The Senate will wait for the House of Representatives to identify sources of funding for the implementation of the free college program next year, Sen. Juan Edgardo “Sonny” Angara said on Saturday.
Angara, chairman of the Senate Committee on Ways and Means, said House members are looking at several options on how to fund the Universal Access to Quality Tertiary Education Act (RA 10931) that grants free tuition to students in state universities and colleges (SUC), local universities and colleges (LUCs), and Technical Education and Skills Development Authority (Tesda)-accredited institutions.
President Rodrigo Duterte recently signed the law but the funds for its implementation were not included in the 2018 national budget.
Angara admitted there will be challenges in implementing the program thus, the Executive branch, educational institutions and Congress should closely work together.
The House appropriations committee is looking at the various scholarship programs being implemented in different SUCs. The plan is to consolidate all scholarship program funds and spending them according to RA 10931.
“We will just wait for the House.
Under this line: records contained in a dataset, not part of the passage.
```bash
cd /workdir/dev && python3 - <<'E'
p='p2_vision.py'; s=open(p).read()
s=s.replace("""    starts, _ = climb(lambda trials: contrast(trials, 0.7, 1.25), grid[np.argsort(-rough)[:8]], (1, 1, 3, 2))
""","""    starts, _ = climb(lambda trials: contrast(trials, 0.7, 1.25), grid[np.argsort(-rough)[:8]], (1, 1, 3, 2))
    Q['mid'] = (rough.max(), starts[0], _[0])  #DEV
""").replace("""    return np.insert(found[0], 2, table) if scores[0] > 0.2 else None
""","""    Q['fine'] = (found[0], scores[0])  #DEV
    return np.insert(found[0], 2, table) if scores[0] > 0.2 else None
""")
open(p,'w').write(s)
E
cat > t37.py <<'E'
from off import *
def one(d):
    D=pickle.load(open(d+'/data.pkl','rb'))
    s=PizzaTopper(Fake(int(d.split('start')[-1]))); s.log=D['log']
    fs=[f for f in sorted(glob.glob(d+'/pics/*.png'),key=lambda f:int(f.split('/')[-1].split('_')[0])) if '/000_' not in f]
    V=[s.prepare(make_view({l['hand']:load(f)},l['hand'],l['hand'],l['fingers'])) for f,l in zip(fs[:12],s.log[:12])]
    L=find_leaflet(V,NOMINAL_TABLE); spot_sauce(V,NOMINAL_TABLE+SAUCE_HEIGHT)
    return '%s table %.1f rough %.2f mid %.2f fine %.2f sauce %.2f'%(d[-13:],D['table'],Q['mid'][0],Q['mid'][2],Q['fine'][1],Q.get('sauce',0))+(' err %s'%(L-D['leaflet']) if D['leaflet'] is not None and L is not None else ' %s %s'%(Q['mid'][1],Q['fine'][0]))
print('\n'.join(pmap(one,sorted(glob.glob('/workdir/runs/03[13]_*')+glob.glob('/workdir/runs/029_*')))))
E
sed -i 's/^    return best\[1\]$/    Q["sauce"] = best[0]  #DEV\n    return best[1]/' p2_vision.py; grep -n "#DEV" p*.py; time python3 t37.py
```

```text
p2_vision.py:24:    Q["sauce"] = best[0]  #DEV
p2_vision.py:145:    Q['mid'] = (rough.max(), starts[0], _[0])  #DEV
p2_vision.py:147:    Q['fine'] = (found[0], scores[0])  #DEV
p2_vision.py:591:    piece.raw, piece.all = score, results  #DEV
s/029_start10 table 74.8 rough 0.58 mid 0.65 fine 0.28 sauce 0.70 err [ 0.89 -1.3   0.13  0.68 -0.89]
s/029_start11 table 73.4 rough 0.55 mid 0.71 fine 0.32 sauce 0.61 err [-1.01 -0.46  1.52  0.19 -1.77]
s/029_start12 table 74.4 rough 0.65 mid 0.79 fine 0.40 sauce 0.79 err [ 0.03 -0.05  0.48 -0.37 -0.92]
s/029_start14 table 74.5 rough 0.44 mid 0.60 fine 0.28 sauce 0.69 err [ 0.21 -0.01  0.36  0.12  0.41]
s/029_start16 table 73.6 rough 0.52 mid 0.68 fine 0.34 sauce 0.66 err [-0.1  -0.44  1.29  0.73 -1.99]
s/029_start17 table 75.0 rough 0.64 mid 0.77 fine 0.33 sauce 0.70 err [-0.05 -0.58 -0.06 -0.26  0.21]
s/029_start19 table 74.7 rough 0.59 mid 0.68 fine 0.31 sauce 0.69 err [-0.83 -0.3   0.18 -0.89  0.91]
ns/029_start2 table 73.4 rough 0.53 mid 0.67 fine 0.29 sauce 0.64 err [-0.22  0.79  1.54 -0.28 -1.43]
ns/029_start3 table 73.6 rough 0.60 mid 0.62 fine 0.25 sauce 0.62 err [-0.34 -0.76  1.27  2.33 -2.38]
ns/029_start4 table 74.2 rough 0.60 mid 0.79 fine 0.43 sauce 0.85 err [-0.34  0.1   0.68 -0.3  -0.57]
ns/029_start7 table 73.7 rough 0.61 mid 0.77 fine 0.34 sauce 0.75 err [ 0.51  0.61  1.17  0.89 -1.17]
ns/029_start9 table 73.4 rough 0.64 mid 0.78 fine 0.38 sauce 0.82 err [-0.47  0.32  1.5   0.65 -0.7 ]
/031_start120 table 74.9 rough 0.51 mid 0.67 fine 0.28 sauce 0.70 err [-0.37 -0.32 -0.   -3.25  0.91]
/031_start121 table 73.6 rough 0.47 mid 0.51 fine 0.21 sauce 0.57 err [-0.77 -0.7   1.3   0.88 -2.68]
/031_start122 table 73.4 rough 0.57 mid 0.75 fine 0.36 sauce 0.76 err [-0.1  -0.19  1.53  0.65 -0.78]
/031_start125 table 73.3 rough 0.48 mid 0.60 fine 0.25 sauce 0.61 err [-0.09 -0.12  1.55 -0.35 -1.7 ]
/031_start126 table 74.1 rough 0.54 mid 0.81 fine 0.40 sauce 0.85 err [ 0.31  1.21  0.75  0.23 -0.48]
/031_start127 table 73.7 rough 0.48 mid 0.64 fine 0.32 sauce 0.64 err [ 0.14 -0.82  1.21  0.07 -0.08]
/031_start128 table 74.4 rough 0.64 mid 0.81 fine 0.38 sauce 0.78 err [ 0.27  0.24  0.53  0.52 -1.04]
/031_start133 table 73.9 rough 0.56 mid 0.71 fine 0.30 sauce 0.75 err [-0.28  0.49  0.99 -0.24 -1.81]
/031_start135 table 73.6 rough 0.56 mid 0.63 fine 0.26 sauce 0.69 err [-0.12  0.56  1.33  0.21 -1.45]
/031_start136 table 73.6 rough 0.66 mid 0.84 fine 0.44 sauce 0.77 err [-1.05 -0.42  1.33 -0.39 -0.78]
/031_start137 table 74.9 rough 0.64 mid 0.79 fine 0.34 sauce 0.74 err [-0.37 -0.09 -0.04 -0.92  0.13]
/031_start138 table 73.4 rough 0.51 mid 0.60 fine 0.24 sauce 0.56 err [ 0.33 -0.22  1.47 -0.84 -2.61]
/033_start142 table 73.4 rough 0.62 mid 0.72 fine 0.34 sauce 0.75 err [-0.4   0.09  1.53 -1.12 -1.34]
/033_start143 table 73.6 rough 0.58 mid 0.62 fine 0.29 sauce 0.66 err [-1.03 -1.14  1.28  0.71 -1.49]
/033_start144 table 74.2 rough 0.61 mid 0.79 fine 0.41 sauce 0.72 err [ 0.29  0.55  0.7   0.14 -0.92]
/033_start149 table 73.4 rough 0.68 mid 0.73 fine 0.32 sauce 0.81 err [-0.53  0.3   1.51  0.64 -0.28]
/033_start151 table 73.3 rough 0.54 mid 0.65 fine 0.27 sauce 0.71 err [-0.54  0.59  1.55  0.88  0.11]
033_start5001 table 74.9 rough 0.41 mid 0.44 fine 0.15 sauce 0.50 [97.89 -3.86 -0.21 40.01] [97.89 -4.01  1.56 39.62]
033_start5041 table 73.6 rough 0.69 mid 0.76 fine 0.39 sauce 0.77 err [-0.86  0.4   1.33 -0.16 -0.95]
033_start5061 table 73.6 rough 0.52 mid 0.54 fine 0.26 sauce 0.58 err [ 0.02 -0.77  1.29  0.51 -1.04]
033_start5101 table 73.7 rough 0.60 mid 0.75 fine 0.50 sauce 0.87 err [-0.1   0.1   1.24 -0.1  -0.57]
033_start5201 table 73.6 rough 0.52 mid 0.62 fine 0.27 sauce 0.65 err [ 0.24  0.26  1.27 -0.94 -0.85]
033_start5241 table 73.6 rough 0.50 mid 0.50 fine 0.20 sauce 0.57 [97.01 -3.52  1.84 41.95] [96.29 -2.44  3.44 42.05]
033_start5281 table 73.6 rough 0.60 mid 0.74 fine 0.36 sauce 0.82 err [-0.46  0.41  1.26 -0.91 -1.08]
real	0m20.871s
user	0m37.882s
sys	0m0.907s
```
They might come up with the proposal that will not require us to look for one, besides such proposal has to originate from them (House),” Angara said in an interview.
Angara added the finance department may also come up with a list of government programs to be funded by the first package of the Tax Reform and Acceleration and Inclusion (Train) bill currently being reviewed by his committee.
The first package includes amendments on the personal income tax expansion of value added tax (VAT) base and limiting VAT exemptions and automobile and petroleum excise tax.
Angara said his committee suggested that Department of Finance include the funding for the free college education program in its tax reform proposal in order to make it more acceptable to others.
“It could increase the acceptability of the other tax proposals and help the public realize that it’s going to be a worthwhile cause,” he added.